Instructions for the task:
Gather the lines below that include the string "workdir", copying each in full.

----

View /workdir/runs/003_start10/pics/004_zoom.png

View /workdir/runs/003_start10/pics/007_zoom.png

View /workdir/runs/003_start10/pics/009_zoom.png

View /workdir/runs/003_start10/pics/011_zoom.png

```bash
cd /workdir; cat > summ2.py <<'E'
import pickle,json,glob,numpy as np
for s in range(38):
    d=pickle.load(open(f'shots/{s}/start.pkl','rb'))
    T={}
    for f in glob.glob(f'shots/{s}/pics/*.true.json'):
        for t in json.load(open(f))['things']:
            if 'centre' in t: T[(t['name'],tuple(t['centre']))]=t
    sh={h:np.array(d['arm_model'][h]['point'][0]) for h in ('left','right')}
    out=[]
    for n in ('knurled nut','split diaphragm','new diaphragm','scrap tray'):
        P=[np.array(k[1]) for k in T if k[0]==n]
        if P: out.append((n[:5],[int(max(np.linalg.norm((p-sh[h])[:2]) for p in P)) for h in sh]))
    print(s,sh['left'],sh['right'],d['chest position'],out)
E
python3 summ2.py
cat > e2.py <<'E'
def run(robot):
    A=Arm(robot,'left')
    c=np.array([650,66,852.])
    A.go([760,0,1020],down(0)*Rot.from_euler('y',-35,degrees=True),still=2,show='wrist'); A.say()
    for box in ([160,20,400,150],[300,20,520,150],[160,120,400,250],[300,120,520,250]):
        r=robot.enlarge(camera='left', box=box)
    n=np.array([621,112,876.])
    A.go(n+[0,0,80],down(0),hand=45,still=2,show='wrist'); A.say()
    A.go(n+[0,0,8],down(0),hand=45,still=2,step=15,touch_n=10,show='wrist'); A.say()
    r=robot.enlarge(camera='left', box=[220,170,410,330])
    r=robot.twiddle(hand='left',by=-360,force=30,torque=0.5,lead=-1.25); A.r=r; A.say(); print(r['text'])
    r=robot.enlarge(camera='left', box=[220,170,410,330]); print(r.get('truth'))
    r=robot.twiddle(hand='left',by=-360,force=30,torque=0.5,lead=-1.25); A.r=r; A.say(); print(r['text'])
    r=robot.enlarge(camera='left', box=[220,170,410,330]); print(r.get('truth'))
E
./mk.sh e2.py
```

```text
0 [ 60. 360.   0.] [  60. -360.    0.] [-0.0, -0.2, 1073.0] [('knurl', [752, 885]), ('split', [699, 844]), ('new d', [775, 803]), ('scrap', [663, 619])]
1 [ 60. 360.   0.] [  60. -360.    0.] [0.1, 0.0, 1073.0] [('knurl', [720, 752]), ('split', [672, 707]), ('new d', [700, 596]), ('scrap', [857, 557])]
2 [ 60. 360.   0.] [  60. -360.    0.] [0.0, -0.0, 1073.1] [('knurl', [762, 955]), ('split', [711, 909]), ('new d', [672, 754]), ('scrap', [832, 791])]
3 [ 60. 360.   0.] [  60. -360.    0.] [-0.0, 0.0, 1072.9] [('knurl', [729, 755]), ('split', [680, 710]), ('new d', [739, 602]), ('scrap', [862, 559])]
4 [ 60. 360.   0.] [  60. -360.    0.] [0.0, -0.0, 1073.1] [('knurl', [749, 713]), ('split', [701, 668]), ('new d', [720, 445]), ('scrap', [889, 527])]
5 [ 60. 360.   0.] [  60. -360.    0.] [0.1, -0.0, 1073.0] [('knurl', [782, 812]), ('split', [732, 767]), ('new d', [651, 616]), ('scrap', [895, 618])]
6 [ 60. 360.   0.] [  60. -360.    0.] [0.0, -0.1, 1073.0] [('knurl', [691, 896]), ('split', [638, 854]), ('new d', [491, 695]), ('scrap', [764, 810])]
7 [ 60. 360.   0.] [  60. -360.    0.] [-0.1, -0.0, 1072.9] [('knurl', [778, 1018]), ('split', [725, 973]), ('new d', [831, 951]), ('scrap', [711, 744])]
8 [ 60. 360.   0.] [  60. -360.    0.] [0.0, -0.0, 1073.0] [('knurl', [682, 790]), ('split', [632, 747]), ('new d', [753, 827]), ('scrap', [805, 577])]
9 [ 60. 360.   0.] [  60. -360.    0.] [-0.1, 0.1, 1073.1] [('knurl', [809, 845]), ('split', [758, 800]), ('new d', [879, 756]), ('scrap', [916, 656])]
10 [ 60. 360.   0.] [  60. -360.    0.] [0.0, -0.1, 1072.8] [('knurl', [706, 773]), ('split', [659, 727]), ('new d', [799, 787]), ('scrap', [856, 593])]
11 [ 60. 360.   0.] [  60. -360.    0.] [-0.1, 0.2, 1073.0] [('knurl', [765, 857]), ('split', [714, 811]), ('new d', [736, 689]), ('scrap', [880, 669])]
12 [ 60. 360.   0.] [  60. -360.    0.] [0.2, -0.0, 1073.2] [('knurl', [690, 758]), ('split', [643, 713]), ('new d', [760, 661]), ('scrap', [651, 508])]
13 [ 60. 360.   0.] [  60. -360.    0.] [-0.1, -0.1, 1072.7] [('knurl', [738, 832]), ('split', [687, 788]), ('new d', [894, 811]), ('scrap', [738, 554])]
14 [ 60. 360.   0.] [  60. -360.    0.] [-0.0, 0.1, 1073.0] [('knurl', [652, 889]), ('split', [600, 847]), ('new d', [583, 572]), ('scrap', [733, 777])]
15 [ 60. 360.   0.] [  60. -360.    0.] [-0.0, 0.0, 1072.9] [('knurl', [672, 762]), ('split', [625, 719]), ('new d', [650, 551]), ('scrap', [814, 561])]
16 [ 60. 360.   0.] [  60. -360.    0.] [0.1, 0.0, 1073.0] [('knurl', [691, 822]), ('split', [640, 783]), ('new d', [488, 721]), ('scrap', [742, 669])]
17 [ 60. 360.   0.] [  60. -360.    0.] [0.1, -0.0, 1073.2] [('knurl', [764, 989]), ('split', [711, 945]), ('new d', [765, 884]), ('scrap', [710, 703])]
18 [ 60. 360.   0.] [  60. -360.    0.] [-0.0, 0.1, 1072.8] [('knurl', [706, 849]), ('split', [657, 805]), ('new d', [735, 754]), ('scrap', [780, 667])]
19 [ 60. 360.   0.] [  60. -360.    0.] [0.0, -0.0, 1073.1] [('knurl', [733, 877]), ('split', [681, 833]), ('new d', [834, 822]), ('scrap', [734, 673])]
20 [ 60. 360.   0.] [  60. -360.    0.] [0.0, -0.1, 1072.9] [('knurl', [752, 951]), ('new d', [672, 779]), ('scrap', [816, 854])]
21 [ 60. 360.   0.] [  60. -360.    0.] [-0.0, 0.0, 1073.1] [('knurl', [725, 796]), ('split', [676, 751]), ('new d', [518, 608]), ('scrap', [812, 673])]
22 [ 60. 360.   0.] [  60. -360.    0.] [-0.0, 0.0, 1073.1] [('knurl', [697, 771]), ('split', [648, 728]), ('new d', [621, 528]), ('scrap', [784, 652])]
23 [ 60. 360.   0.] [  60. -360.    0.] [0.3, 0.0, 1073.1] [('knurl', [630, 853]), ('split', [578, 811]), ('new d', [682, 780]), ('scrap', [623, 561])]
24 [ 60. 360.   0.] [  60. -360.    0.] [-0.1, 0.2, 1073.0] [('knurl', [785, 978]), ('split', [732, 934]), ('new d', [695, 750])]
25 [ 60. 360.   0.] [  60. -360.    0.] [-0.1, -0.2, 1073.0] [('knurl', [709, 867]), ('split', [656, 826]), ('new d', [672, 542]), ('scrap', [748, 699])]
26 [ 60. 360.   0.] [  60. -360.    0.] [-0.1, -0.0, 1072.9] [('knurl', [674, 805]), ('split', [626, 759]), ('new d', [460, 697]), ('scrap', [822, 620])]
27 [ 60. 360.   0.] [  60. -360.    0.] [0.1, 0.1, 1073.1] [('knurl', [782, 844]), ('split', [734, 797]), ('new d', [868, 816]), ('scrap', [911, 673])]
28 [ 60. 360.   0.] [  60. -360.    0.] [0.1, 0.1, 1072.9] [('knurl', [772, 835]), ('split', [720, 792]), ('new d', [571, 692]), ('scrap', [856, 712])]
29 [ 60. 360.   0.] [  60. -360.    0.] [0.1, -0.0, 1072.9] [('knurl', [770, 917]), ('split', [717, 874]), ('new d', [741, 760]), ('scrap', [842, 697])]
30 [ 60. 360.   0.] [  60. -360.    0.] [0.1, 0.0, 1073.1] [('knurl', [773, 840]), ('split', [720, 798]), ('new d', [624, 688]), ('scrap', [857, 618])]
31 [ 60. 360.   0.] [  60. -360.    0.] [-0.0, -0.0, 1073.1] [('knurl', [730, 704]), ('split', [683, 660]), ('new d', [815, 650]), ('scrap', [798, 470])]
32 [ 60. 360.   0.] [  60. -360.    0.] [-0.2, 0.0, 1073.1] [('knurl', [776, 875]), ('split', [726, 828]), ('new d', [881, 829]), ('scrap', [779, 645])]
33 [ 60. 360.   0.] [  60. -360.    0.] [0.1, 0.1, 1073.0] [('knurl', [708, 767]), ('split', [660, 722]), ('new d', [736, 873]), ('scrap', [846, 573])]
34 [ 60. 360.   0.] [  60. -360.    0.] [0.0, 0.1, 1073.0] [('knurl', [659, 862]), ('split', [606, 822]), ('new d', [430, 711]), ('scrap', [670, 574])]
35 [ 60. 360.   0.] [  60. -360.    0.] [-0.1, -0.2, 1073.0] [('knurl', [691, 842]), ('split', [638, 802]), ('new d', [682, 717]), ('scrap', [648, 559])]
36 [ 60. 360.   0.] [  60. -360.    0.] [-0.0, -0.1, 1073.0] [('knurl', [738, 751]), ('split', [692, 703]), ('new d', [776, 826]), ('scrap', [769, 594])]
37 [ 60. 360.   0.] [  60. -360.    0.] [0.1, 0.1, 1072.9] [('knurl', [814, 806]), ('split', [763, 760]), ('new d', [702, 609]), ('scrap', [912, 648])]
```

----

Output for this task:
View /workdir/runs/003_start10/pics/004_zoom.png
View /workdir/runs/003_start10/pics/007_zoom.png
View /workdir/runs/003_start10/pics/009_zoom.png
View /workdir/runs/003_start10/pics/011_zoom.png
cd /workdir; cat > summ2.py <<'E'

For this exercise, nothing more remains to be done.